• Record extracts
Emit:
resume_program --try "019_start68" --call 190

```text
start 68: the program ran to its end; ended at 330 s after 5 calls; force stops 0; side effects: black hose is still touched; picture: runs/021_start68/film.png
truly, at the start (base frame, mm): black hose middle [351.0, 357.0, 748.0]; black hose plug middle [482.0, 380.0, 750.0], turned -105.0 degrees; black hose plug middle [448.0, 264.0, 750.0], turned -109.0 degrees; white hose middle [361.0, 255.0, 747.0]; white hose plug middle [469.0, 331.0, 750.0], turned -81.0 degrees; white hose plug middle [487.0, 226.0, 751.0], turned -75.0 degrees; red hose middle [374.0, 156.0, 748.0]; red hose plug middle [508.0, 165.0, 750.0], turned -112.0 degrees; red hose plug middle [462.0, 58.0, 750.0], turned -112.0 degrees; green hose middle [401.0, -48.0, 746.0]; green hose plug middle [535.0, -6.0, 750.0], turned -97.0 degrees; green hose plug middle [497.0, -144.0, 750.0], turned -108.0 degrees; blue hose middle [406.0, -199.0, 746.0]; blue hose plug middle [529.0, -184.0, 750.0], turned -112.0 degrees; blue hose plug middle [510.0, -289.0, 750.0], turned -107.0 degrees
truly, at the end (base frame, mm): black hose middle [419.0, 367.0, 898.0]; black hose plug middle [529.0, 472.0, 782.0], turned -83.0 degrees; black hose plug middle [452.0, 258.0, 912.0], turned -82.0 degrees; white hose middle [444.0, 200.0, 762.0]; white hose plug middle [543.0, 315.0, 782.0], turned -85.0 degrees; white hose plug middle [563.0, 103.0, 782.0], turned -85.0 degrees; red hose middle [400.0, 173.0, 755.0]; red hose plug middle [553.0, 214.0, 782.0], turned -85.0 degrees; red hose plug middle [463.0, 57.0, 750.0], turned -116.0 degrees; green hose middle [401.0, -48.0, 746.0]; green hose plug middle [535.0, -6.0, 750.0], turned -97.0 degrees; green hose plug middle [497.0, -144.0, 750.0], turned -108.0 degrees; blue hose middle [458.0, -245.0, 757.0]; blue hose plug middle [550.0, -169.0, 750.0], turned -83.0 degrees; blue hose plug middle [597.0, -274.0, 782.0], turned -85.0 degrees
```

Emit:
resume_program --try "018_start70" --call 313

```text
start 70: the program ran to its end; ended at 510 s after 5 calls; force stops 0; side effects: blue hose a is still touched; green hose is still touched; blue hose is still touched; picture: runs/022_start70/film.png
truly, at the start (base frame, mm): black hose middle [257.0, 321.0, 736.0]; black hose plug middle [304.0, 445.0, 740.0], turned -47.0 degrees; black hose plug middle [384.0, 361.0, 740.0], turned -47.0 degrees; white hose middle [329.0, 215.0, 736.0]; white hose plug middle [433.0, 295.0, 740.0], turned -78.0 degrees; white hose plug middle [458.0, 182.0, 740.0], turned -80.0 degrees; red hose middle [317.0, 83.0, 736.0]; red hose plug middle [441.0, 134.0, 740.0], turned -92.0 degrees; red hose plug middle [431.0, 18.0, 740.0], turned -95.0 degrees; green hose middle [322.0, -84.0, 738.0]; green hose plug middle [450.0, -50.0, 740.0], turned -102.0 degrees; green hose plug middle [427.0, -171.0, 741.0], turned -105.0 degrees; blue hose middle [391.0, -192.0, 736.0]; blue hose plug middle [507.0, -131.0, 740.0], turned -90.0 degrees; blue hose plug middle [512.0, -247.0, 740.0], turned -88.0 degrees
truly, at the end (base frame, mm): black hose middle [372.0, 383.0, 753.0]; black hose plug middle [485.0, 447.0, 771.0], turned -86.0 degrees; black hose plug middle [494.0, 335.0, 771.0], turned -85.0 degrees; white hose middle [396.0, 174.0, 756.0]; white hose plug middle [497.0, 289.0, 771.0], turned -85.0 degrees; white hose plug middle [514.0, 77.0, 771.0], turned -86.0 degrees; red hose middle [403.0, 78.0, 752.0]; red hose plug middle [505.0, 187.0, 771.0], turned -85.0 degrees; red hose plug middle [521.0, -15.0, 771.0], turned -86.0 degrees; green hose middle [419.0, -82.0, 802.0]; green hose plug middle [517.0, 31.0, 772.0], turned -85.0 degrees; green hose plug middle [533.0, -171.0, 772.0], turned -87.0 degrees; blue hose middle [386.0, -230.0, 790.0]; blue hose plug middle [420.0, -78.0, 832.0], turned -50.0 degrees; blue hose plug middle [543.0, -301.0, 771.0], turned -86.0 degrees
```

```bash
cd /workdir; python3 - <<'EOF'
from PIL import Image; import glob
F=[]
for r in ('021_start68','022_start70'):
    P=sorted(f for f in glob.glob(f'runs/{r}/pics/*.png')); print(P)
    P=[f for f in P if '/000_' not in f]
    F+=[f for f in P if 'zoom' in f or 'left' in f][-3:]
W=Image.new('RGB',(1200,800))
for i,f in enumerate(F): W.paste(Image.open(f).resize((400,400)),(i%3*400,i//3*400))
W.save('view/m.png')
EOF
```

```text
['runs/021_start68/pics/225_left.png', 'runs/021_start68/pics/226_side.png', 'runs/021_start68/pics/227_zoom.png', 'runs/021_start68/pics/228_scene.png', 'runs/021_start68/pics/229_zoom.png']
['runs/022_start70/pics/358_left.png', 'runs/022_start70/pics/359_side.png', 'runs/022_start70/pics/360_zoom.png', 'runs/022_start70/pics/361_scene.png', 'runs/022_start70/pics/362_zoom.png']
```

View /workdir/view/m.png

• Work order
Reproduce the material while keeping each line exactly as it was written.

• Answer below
Emit:
resume_program --try "019_start68" --call 190

```text
start 68: the program ran to its end; ended at 330 s after 5 calls; force stops 0; side effects: black hose is still touched; picture: runs/021_start68/film.png
truly, at the start (base frame, mm): black hose middle [351.0, 357.0, 748.0]; black hose plug middle [482.0, 380.0, 750.0], turned -105.0 degrees; black hose plug middle [448.0, 264.0, 750.0], turned -109.0 degrees; white hose middle [361.0, 255.0, 747.0]; white hose plug middle [469.0, 331.0, 750.0], turned -81.0 degrees; white hose plug middle [487.0, 226.0, 751.0], turned -75.0 degrees; red hose middle [374.0, 156.0, 748.0]; red hose plug middle [508.0, 165.0, 750.0], turned -112.0 degrees; red hose plug middle [462.0, 58.0, 750.0], turned -112.0 degrees; green hose middle [401.0, -48.0, 746.0]; green hose plug middle [535.0, -6.0, 750.0], turned -97.0 degrees; green hose plug middle [497.0, -144.0, 750.0], turned -108.0 degrees; blue hose middle [406.0, -199.0, 746.0]; blue hose plug middle [529.0, -184.0, 750.0], turned -112.0 degrees; blue hose plug middle [510.0, -289.0, 750.0], turned -107.0 degrees
truly, at the end (base frame, mm): black hose middle [419.0, 367.0, 898.0]; black hose plug middle [529.0, 472.0, 782.0], turned -83.0 degrees; black hose plug middle [452.0, 258.0, 912.0], turned -82.0 degrees; white hose middle [444.0, 200.0, 762.0]; white hose plug middle [543.0, 315.0, 782.0], turned -85.0 degrees; white hose plug middle [563.0, 103.0, 782.0], turned -85.0 degrees; red hose middle [400.0, 173.0, 755.0]; red hose plug middle [553.0, 214.0, 782.0], turned -85.0 degrees; red hose plug middle [463.0, 57.0, 750.0], turned -116.0 degrees; green hose middle [401.0, -48.0, 746.0]; green hose plug middle [535.0, -6.0, 750.0], turned -97.0 degrees; green hose plug middle [497.0, -144.0, 750.0], turned -108.0 degrees; blue hose middle [458.0, -245.0, 757.0]; blue hose plug middle [550.0, -169.0, 750.0], turned -83.0 degrees; blue hose plug middle [597.0, -274.0, 782.0], turned -85.0 degrees
```

Emit:
resume_program --try "018_start70" --call 313

```text
start 70: the program ran to its end; ended at 510 s after 5 calls; force stops 0; side effects: blue hose a is still touched; green hose is still touched; blue hose is still touched; picture: runs/022_start70/film.png
truly, at the start (base frame, mm): black hose middle [257.0, 321.0, 736.0]; black hose plug middle [304.0, 445.0, 740.0], turned -47.0 degrees; black hose plug middle [384.0, 361.0, 740.0], turned -47.0 degrees; white hose middle [329.0, 215.0, 736.0]; white hose plug middle [433.0, 295.0, 740.0], turned -78.0 degrees; white hose plug middle [458.0, 182.0, 740.0], turned -80.0 degrees; red hose middle [317.0, 83.0, 736.0]; red hose plug middle [441.0, 134.0, 740.0], turned -92.0 degrees; red hose plug middle [431.0, 18.0, 740.0], turned -95.0 degrees; green hose middle [322.0, -84.0, 738.0]; green hose plug middle [450.0, -50.0, 740.0], turned -102.0 degrees; green hose plug middle [427.0, -171.0, 741.0], turned -105.0 degrees; blue hose middle [391.0, -192.0, 736.0]; blue hose plug middle [507.0, -131.0, 740.0], turned -90.0 degrees; blue hose plug middle [512.0, -247.0, 740.0], turned -88.0 degrees
truly, at the end (base frame, mm): black hose middle [372.0, 383.0, 753.0]; black hose plug middle [485.0, 447.0, 771.0], turned -86.0 degrees; black hose plug middle [494.0, 335.0, 771.0], turned -85.0 degrees; white hose middle [396.0, 174.0, 756.0]; white hose plug middle [497.0, 289.0, 771.0], turned -85.0 degrees; white hose plug middle [514.0, 77.0, 771.0], turned -86.0 degrees; red hose middle [403.0, 78.0, 752.0]; red hose plug middle [505.0, 187.0, 771.0], turned -85.0 degrees; red hose plug middle [521.0, -15.0, 771.0], turned -86.0 degrees; green hose middle [419.0, -82.0, 802.0]; green hose plug middle [517.0, 31.0, 772.0], turned -85.0 degrees; green hose plug middle [533.0, -171.0, 772.0], turned -87.0 degrees; blue hose middle [386.0, -230.0, 790.0]; blue hose plug middle [420.0, -78.0, 832.0], turned -50.0 degrees; blue hose plug middle [543.0, -301.0, 771.0], turned -86.0 degrees
```

```bash
cd /workdir; python3 - <<'EOF'
from PIL import Image; import glob
F=[]
for r in ('021_start68','022_start70'):
    P=sorted(f for f in glob.glob(f'runs/{r}/pics/*.png')); print(P)
    P=[f for f in P if '/000_' not in f]
    F+=[f for f in P if 'zoom' in f or 'left' in f][-3:]
W=Image.new('RGB',(1200,800))
for i,f in enumerate(F): W.paste(Image.open(f).resize((400,400)),(i%3*400,i//3*400))
W.save('view/m.png')
EOF
```

```text
['runs/021_start68/pics/225_left.png', 'runs/021_start68/pics/226_side.png', 'runs/021_start68/pics/227_zoom.png', 'runs/021_start68/pics/228_scene.png', 'runs/021_start68/pics/229_zoom.png']
['runs/022_start70/pics/358_left.png', 'runs/022_start70/pics/359_side.png', 'runs/022_start70/pics/360_zoom.png', 'runs/022_start70/pics/361_scene.png', 'runs/022_start70/pics/362_zoom.png']
```

View /workdir/view/m.png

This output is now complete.